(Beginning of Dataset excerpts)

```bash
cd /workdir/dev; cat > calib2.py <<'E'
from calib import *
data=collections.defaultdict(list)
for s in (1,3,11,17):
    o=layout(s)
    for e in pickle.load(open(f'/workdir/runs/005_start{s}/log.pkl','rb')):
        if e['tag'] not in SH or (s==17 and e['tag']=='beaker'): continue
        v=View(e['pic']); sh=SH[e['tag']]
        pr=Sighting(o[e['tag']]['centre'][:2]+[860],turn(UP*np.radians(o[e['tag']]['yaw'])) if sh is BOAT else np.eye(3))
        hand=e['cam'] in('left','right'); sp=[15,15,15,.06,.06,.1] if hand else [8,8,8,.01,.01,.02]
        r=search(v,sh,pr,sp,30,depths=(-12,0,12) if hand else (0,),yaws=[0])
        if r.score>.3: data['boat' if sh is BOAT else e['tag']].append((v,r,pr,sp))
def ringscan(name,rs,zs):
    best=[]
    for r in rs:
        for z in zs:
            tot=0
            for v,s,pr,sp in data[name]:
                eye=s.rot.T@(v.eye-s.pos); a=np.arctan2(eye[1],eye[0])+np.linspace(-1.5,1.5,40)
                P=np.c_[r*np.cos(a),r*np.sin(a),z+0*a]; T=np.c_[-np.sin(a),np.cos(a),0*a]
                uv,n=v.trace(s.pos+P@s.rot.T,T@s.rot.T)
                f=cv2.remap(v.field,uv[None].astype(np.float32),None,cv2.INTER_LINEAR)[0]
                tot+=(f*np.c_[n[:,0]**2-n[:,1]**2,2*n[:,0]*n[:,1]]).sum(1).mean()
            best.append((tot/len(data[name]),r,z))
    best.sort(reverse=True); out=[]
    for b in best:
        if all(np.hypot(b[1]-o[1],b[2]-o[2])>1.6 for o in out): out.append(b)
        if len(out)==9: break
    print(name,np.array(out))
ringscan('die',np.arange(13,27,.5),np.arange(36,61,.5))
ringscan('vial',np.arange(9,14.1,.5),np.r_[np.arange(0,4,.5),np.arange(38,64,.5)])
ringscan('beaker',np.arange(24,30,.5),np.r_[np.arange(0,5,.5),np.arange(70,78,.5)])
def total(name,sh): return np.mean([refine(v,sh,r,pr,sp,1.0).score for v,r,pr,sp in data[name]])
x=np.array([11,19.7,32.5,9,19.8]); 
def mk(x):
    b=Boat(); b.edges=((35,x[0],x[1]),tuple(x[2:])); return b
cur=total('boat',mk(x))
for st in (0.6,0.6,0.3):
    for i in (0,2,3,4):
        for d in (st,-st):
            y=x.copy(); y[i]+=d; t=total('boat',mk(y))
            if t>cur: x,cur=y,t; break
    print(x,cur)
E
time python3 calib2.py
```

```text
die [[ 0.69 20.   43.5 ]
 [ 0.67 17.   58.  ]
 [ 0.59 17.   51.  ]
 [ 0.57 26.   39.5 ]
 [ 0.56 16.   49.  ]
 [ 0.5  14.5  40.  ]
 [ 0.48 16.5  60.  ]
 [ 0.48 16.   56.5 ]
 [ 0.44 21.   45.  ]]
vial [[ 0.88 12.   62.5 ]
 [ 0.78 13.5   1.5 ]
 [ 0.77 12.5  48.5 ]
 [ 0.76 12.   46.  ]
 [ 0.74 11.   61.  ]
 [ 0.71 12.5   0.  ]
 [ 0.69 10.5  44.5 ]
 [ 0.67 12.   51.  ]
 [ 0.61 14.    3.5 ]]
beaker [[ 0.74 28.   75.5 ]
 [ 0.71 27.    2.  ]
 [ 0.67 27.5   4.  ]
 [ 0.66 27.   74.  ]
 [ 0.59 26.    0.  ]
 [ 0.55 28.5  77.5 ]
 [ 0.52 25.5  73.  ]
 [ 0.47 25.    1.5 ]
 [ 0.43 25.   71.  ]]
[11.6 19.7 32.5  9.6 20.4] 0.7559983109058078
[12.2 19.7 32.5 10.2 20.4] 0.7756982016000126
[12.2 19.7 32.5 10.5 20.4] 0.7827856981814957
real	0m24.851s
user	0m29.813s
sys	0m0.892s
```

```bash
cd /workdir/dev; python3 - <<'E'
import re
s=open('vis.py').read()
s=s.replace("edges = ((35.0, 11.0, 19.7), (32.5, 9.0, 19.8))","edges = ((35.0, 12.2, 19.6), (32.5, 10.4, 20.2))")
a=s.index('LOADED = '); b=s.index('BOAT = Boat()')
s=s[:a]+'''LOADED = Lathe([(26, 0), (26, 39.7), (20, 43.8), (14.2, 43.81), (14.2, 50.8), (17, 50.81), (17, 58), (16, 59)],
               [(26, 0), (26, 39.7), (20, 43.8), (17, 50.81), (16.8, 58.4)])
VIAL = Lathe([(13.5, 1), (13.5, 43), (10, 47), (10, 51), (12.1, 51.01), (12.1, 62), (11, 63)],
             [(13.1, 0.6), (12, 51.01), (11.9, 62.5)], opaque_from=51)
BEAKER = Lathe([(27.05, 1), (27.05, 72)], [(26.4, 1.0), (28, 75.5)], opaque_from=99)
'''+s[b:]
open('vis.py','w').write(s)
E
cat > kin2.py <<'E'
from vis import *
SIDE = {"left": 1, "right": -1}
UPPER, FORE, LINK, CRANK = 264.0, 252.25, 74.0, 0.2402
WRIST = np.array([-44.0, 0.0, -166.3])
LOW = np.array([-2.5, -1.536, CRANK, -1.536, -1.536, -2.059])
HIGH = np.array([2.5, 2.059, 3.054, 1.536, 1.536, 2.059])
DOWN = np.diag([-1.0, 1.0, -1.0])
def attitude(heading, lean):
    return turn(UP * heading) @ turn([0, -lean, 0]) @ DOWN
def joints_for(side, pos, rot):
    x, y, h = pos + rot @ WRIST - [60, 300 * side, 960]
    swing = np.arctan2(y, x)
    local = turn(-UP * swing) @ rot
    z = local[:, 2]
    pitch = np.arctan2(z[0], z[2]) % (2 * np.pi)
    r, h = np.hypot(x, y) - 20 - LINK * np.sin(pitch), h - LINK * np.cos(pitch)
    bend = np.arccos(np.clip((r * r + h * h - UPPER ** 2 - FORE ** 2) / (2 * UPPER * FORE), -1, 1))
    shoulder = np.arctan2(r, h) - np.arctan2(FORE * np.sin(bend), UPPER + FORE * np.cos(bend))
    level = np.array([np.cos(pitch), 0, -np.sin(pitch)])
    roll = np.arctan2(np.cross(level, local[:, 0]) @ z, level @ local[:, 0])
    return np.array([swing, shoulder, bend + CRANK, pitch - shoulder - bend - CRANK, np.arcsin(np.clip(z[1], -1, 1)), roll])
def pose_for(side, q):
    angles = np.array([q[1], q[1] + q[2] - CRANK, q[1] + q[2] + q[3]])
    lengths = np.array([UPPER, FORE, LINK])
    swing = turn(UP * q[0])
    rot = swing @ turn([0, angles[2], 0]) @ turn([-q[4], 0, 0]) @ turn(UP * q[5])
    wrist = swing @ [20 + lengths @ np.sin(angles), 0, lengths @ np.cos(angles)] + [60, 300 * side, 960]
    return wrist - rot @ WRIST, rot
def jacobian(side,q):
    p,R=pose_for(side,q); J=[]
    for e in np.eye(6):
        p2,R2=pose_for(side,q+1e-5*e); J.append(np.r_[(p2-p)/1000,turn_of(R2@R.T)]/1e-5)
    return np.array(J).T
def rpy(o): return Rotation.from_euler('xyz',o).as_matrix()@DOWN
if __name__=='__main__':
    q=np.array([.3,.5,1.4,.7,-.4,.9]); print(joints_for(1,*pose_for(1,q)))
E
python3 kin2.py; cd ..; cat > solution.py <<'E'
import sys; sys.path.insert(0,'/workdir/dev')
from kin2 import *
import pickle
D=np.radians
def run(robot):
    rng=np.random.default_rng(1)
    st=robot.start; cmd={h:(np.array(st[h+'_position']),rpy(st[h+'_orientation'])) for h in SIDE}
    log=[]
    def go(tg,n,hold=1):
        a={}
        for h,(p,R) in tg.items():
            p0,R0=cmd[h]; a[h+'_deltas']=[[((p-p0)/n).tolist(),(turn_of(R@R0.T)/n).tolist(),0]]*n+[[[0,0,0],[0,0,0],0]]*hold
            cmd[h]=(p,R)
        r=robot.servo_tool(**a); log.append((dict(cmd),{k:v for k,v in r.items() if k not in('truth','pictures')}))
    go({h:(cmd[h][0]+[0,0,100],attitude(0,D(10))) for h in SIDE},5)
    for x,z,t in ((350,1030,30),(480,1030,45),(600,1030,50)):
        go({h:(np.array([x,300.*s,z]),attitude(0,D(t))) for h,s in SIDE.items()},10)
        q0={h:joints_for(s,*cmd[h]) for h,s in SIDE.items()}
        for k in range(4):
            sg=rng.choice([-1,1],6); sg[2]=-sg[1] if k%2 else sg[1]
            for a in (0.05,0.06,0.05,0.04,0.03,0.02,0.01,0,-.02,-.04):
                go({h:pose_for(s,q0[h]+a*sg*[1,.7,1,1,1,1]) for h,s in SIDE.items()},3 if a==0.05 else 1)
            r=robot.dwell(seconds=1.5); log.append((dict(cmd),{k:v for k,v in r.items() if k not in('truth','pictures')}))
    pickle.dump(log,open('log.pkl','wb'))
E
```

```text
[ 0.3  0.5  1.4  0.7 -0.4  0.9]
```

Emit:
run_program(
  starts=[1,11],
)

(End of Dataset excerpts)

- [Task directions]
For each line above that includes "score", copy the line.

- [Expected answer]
        if r.score>.3: data['boat' if sh is BOAT else e['tag']].append((v,r,pr,sp))
def total(name,sh): return np.mean([refine(v,sh,r,pr,sp,1.0).score for v,r,pr,sp in data[name]])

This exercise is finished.